Stone Carving in Cape Dorset

James Houston measuring a piece of soapstone, Cape Dorset, Nunavut, 1960, photographer Rosemary Gilliat Eaton. 

Stone carving was first encouraged in Cape Dorset in 1951 by James Houston (1921–2005), a young artist who had previously made buying trips to Nunavik (Quebec) camps near the present-day communities of Inukjuak (1949 and 1950) and Puvirnituq (1950). He purchased Inuit handicrafts for the Canadian Handicrafts Guild in Montreal, and the guild sold these items in annual sales held each autumn after they had been shipped to the city. Previously, most carving by Inuit for trade had been small in scale in the medium of ivory. Houston encouraged the use of stone instead of ivory, and stone carvings on offer in the November 1949 and 1950 sales caught the attention of buyers and the media.  

 

Houston expressed his interest in turning his attention to Baffin Island, and a federal government grant to the guild financed his trip there with his new wife, Alma. They arrived in the Cape Dorset area in the spring of 1951. A few people from the camps in the region, such as Osuitok Ipeelee (1923–2005), were well known for their ivory carving, and there too Houston interested them in turning their talents to stone carving. 

 

The Houstons remained in the Dorset area to work with the artistic male carvers and female seamstresses.  By the mid-1950s the first of several deposits of attractive green serpentinite stone had been located. Increasing volumes of carvings were purchased and shipped to southern markets by the guild and the Hudson’s Bay Company. Oviloo Tunnillie’s father, Toonoo (1920–1969), was one of those who took advantage of this new economic opportunity to support their families. 

 

A few women did create carvings from time to time, including Kenojuak Ashevak (1927–2013), who created works like Mother and Children, c.1967. But it was graphic art, not carving, that brought them to national and international attention. This trend has continued to the present day. Oviloo remains one of the few female carvers to have been associated with the West Baffin Eskimo Co-operative’s activities. 

 

Kenojuak Ashevak, Mother and Children, c.1967, stone, 39 x 25.5 x 21 cm, unsigned, Government of Nunavut Fine Art Collection; on long-term loan to the Winnipeg Art Gallery.

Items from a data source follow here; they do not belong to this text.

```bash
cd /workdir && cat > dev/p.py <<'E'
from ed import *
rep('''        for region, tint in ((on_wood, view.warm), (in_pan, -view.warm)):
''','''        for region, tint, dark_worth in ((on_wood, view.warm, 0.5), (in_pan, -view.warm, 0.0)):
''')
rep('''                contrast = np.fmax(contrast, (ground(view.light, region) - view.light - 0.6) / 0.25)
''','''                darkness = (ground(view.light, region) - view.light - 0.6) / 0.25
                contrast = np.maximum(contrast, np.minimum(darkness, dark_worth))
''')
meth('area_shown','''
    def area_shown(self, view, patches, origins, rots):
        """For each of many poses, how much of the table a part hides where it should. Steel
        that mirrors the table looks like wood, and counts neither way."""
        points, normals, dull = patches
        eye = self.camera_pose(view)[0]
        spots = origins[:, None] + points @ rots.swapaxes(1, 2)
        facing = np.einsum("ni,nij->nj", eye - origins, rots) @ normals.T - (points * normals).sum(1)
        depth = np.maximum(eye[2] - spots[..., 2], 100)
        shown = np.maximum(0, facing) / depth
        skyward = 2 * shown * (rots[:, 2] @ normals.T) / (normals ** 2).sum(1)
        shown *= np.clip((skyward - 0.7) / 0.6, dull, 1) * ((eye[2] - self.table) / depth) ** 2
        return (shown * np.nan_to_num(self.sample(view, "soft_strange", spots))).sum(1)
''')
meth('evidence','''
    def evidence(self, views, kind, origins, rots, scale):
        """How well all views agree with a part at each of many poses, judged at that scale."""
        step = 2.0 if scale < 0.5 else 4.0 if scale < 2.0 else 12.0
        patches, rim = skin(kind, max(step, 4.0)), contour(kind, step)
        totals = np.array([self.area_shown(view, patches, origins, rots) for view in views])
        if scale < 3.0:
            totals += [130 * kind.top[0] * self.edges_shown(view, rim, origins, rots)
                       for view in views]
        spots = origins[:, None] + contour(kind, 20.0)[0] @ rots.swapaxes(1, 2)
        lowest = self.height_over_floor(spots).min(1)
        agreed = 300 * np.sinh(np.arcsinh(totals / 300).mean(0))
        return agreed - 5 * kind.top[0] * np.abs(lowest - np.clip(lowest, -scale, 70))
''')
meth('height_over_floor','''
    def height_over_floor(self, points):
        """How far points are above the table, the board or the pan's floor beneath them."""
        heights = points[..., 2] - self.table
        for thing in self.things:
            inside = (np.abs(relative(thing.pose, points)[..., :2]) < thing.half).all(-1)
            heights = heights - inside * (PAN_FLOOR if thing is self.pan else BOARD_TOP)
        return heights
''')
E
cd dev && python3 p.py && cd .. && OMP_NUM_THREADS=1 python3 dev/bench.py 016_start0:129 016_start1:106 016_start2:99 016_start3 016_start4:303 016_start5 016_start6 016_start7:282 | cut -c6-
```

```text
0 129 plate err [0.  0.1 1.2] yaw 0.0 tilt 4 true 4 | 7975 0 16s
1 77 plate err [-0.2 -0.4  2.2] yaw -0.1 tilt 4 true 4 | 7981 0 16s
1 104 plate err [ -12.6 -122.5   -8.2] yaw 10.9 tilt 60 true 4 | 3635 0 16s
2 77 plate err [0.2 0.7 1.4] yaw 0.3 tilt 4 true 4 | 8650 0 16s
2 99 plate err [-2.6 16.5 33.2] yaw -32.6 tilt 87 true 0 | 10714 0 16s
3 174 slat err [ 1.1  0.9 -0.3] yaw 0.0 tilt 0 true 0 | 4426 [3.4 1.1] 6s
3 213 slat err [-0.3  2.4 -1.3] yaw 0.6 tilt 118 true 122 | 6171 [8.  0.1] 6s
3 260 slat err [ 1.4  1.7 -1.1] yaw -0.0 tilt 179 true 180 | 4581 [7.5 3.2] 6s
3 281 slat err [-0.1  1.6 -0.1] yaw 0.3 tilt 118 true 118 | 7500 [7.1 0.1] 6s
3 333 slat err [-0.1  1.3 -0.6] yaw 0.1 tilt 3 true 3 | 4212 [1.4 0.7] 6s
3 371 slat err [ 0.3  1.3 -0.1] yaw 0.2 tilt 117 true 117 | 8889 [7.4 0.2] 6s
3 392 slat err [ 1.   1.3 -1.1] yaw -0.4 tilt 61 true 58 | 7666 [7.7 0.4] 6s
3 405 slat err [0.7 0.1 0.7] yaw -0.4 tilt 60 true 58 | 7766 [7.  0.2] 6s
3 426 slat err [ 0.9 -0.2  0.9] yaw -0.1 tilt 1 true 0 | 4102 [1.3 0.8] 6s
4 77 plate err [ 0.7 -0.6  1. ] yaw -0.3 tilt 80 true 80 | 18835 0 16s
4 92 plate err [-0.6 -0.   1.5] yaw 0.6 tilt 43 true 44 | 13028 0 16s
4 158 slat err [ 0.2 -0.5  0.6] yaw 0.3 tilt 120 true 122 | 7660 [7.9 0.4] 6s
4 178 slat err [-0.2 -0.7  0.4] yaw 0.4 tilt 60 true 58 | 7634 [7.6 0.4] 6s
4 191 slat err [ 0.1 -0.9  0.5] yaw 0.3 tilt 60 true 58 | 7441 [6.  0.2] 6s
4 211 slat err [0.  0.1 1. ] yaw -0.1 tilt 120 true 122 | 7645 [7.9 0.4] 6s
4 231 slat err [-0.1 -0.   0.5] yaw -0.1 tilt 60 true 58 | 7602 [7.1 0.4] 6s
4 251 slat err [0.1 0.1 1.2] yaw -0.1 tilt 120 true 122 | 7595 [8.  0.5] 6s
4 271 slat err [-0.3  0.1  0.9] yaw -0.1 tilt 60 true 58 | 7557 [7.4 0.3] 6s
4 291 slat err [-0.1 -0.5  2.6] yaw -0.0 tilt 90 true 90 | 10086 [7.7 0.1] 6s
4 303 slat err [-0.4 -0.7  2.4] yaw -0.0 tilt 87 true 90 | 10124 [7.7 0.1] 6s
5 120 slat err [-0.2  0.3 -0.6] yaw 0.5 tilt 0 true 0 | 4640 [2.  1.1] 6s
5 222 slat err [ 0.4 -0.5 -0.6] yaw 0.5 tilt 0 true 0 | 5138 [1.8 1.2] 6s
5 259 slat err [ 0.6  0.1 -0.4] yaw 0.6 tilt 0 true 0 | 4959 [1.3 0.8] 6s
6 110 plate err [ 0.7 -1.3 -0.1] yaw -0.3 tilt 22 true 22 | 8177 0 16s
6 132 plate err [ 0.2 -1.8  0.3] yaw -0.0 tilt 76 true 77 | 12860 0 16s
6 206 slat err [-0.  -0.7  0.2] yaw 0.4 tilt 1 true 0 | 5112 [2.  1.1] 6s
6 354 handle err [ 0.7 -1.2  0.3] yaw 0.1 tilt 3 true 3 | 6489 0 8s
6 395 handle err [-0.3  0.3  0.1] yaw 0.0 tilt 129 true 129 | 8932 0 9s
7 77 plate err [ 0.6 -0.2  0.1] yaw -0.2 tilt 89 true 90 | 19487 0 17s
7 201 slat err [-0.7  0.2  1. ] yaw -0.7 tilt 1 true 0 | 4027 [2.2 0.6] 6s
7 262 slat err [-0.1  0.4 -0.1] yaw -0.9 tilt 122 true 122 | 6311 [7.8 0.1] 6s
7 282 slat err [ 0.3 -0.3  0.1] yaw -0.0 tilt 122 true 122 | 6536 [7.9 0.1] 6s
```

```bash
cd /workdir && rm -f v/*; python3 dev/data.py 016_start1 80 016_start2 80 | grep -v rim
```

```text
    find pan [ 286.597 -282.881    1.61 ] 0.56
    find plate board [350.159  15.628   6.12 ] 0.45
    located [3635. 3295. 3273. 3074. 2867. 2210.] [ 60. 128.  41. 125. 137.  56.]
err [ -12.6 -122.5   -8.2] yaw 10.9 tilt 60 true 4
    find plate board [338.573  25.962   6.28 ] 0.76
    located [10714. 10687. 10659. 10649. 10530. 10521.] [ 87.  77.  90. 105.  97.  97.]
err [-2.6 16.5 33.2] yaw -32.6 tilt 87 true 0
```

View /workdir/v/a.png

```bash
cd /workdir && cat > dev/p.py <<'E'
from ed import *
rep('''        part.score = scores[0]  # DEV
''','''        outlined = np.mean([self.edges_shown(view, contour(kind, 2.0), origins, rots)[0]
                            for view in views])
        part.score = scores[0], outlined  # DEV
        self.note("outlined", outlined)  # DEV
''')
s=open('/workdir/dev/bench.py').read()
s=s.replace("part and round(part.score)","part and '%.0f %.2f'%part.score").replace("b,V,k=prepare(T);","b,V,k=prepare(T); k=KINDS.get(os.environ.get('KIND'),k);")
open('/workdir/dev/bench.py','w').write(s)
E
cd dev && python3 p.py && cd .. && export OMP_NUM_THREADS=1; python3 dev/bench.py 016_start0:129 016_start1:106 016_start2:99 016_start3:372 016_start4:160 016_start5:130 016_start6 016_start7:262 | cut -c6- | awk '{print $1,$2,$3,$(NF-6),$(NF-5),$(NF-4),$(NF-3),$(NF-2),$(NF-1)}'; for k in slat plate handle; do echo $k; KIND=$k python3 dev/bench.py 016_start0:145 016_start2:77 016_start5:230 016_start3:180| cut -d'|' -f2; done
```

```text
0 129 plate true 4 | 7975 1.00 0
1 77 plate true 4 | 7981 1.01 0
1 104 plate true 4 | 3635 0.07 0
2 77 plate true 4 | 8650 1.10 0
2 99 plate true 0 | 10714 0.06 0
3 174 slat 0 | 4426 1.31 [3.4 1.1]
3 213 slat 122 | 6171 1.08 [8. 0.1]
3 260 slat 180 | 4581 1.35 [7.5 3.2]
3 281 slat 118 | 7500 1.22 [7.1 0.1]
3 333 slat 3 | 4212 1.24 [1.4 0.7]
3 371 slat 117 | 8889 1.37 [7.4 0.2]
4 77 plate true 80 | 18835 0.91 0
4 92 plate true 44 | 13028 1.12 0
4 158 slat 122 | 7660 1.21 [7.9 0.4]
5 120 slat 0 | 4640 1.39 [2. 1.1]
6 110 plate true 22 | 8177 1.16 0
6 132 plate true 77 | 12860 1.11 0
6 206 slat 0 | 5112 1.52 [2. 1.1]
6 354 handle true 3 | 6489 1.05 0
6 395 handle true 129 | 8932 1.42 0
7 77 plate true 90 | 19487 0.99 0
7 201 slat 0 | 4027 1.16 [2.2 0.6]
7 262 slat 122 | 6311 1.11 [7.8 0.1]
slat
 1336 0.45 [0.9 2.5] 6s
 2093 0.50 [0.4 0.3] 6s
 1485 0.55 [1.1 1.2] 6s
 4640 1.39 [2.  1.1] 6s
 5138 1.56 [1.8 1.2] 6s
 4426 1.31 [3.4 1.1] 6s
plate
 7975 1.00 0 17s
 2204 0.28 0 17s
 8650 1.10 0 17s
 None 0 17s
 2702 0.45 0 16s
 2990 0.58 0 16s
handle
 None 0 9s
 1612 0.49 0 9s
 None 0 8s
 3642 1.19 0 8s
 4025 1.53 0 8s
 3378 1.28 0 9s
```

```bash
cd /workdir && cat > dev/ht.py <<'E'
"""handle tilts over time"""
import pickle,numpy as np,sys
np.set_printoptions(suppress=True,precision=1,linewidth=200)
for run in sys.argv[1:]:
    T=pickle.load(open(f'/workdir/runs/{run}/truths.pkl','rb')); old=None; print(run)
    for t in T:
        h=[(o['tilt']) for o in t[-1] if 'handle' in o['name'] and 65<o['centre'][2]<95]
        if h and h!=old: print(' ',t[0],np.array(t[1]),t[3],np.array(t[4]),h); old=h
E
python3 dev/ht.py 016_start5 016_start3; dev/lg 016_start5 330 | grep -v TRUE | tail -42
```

Mary Qayuaryuk (Kudjuakjuk), Bird Spirit, c. mid-1960s, stone, 21.1 x 16.3 x 14.4 cm, private collection.

 

Oviloo Tunnillie made her first carving, Mother and Child, in 1966, when she still lived with her family several miles from the community of Cape Dorset. Her father exchanged the carving for goods available at a nearby Hudson’s Bay fur trading post. However, Oviloo did not become a full-time carver until she and her husband moved to Cape Dorset in 1972. By that time, the establishment of the West Baffin Eskimo Co-operative in 1961 and the Arctic co-operative’s southern marketing agency, Canadian Arctic Producers (CAP), in 1965 had resulted in carving becoming an important livelihood for many Inuit in the area. The formation of the Co-op’s Toronto division, Dorset Fine Arts (DFA), in 1978 further expanded its marketing efforts.

 

The Hudson’s Bay Company store in Cape Dorset purchased lower-priced work from carvers. Oviloo, however, sold her carvings to the Co-op. They were then shipped to CAP and later DFA, which found ready markets with commercial galleries that often included Oviloo’s work in group and solo exhibitions. John Westren began working at the DFA wholesale showroom in 1984: “I was always thrilled when I was unpacking her works. . . . We tried to get those opened first because it was such a thrill to see something other than dancing bears and other common themes.”  It was through a solo show at the Marion Scott Gallery in Vancouver in 1992 that the first sale of Oviloo’s work (This Has Touched My Life, 1991–92) was made to a public institution. 

 

When Oviloo moved to the South with her family in the early twenty-first century, the Co-op would ship stone to Toronto and Montreal for Oviloo to carve, and although she continued to sell pieces through DFA during this period, she also sold directly to galleries in the city.

 

 

“Women Are Carvers Now”

Oviloo Tunnillie, Oviloo and Granddaughter Tye Holding Photo by Jerry Riley, 2002, serpentinite (Kangiqsuqutaq/Korok Inlet), 34.5 x 29.2 x 16.0 cm, signed with syllabics, collection of John and Joyce Price. 
Cover of Inuit Art Quarterly (Summer/Fall 1992) featuring Oviloo Tunnillie and granddaughter Tye, 1990, photograph by Jerry Riley.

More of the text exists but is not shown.